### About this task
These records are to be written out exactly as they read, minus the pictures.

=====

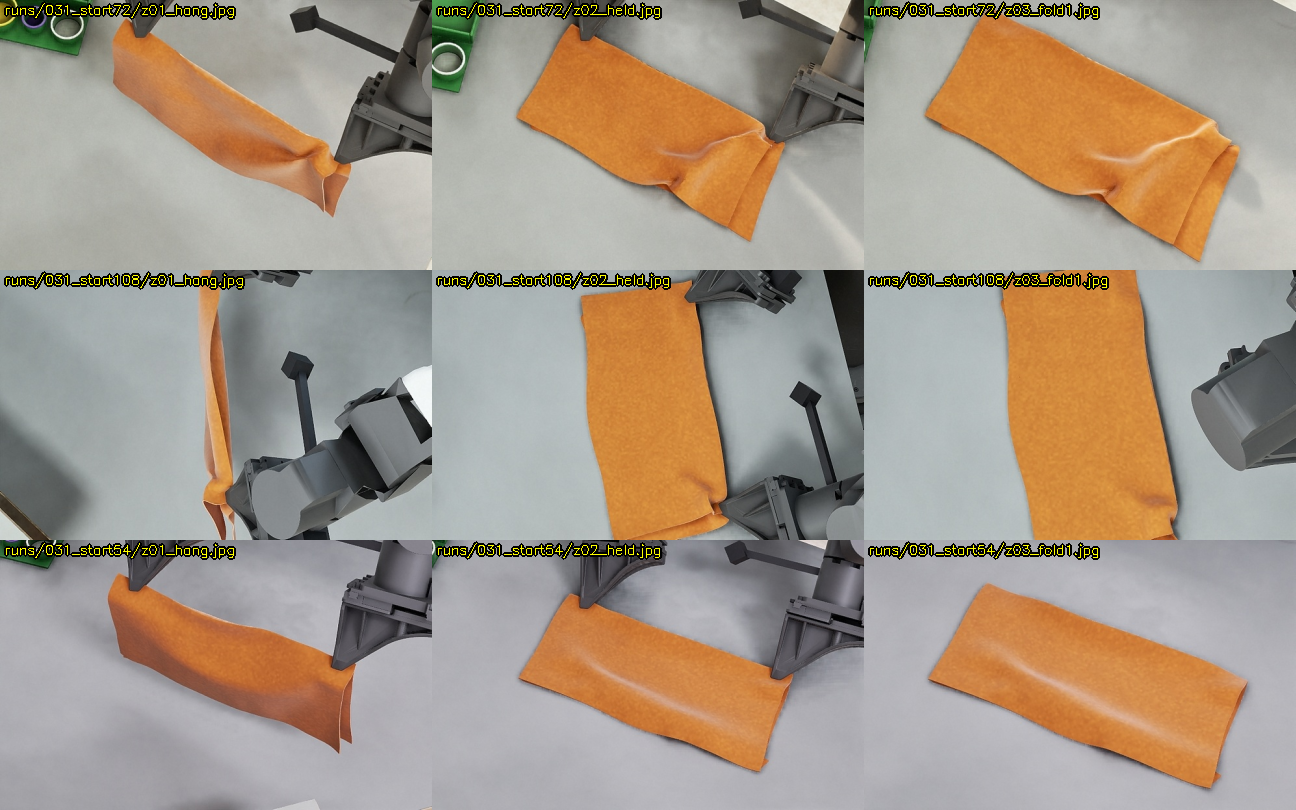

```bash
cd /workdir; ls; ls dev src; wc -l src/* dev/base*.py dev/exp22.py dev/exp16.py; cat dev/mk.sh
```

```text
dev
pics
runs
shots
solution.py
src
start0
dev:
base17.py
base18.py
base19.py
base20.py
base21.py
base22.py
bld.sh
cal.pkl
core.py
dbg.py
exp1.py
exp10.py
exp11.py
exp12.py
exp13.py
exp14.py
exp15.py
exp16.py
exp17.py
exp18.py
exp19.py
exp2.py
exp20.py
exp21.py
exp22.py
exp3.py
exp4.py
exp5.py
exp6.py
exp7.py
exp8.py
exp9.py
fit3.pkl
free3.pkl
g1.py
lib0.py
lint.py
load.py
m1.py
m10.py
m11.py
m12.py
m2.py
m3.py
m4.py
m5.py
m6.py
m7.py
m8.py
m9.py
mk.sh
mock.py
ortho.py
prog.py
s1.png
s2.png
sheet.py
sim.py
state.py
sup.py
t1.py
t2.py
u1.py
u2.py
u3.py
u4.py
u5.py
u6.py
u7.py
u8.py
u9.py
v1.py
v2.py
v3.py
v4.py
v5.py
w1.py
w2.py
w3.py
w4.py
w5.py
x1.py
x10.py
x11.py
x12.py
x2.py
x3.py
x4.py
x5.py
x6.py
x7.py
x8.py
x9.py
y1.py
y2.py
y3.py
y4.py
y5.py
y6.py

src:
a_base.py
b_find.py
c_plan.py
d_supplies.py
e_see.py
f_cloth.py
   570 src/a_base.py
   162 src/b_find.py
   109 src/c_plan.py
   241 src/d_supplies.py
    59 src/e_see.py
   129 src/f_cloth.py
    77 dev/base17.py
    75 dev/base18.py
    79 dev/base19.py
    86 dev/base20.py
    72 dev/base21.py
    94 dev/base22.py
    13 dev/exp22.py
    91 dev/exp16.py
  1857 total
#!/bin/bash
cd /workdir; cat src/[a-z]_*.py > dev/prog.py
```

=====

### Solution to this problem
```bash
cd /workdir; ls; ls dev src; wc -l src/* dev/base*.py dev/exp22.py dev/exp16.py; cat dev/mk.sh
```

```text
dev
pics
runs
shots
solution.py
src
start0
dev:
base17.py
base18.py
base19.py
base20.py
base21.py
base22.py
bld.sh
cal.pkl
core.py
dbg.py
exp1.py
exp10.py
exp11.py
exp12.py
exp13.py
exp14.py
exp15.py
exp16.py
exp17.py
exp18.py
exp19.py
exp2.py
exp20.py
exp21.py
exp22.py
exp3.py
exp4.py
exp5.py
exp6.py
exp7.py
exp8.py
exp9.py
fit3.pkl
free3.pkl
g1.py
lib0.py
lint.py
load.py
m1.py
m10.py
m11.py
m12.py
m2.py
m3.py
m4.py
m5.py
m6.py
m7.py
m8.py
m9.py
mk.sh
mock.py
ortho.py
prog.py
s1.png
s2.png
sheet.py
sim.py
state.py
sup.py
t1.py
t2.py
u1.py
u2.py
u3.py
u4.py
u5.py
u6.py
u7.py
u8.py
u9.py
v1.py
v2.py
v3.py
v4.py
v5.py
w1.py
w2.py
w3.py
w4.py
w5.py
x1.py
x10.py
x11.py
x12.py
x2.py
x3.py
x4.py
x5.py
x6.py
x7.py
x8.py
x9.py
y1.py
y2.py
y3.py
y4.py
y5.py
y6.py

src:
a_base.py
b_find.py
c_plan.py
d_supplies.py
e_see.py
f_cloth.py
   570 src/a_base.py
   162 src/b_find.py
   109 src/c_plan.py
   241 src/d_supplies.py
    59 src/e_see.py
   129 src/f_cloth.py
    77 dev/base17.py
    75 dev/base18.py
    79 dev/base19.py
    86 dev/base20.py
    72 dev/base21.py
    94 dev/base22.py
    13 dev/exp22.py
    91 dev/exp16.py
  1857 total
#!/bin/bash
cd /workdir; cat src/[a-z]_*.py > dev/prog.py
```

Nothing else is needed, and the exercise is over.